By David K. Shipler
Perhaps
alone among established democracies, the United States enshrines in
constitutional law the right to preach bigotry. Canada’s Human Rights
Commission can levy hefty fines for speech “likely to expose a person or
persons to hatred or contempt.” Australia’s Racial Hatred Act punishes
expression and action likely “to offend, insult, humiliate, or intimidate”

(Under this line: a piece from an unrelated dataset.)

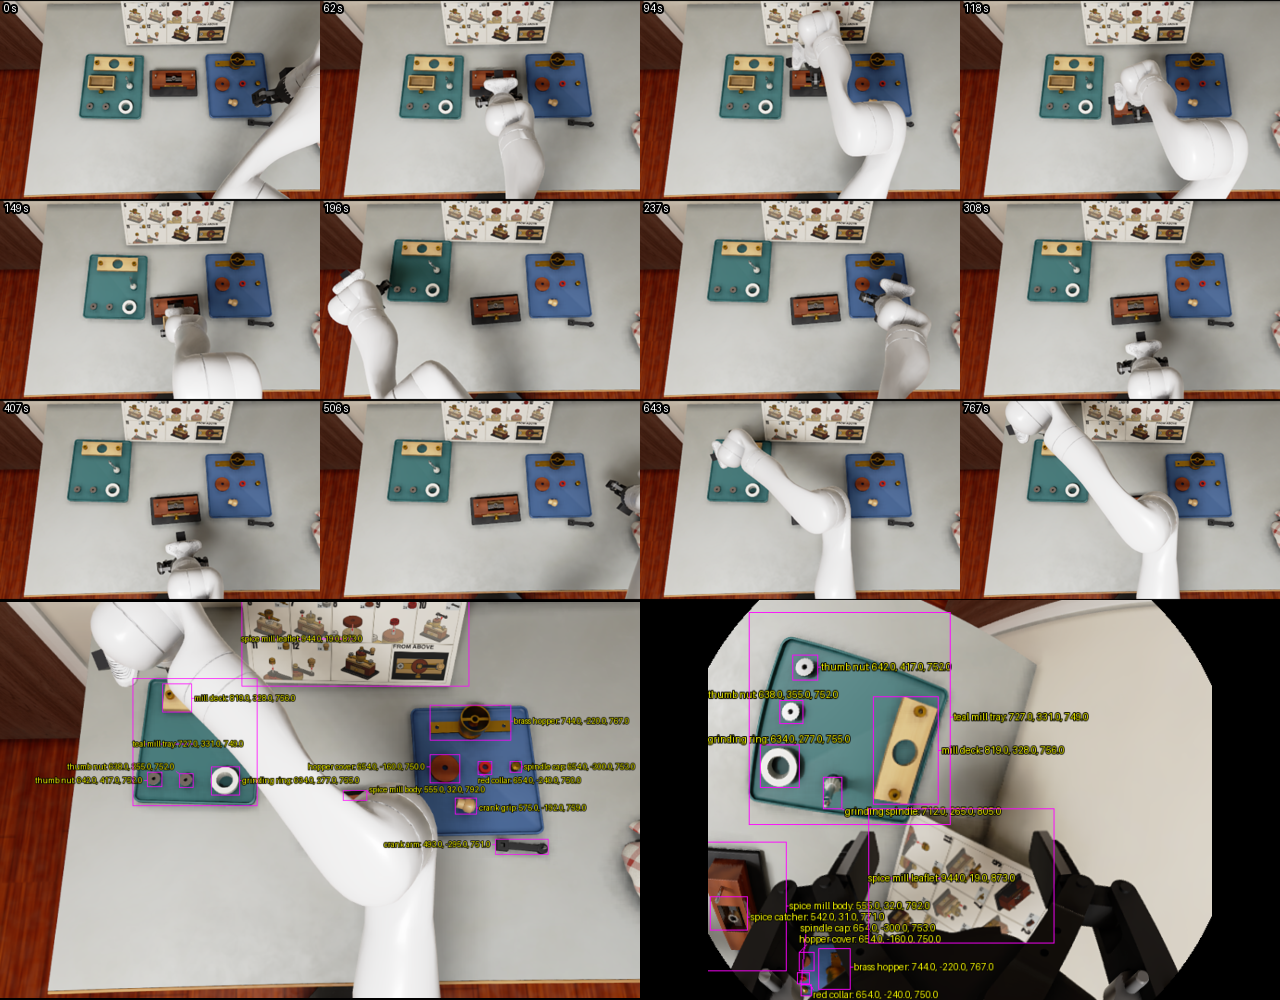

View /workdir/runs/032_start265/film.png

based on a person’s or group’s race, national, or ethnic origin.
Germany in
1985 became the first country to ban Holocaust denial. Further, anyone who
“incites hatred against segments of the population . . . or assaults the human
dignity of others by insulting, maliciously maligning, or defaming segments of
the population” is subject to five years in prison.
Nazi
symbols, anti-Semitic speech, and Holocaust denial are prohibited in at least
14 other European countries, plus Israel. The Czech Republic also bans the
denial of communist crimes.
The constitution of post-apartheid
South Africa, while guaranteeing freedom of expression, excludes from that
protection “advocacy of hatred that is based on race, ethnicity, gender, or
religion, and that constitutes incitement to cause harm.” The late Arthur
Chaskalson, an author of the constitution and then South Africa’s chief
justice, once explained patiently to me that his country’s oppressive racial
history required constraints on inflammatory speech.
Would this
be a good idea for the United States? We certainly have a corrosive legacy of
racism, now hailed by white supremacists who get a wink and a nod from
President Trump. But other countries that have suppressed expressions of
bigotry have not eliminated bigotry, which has just been driven underground to
fester in darkness without vigorous rebuttal.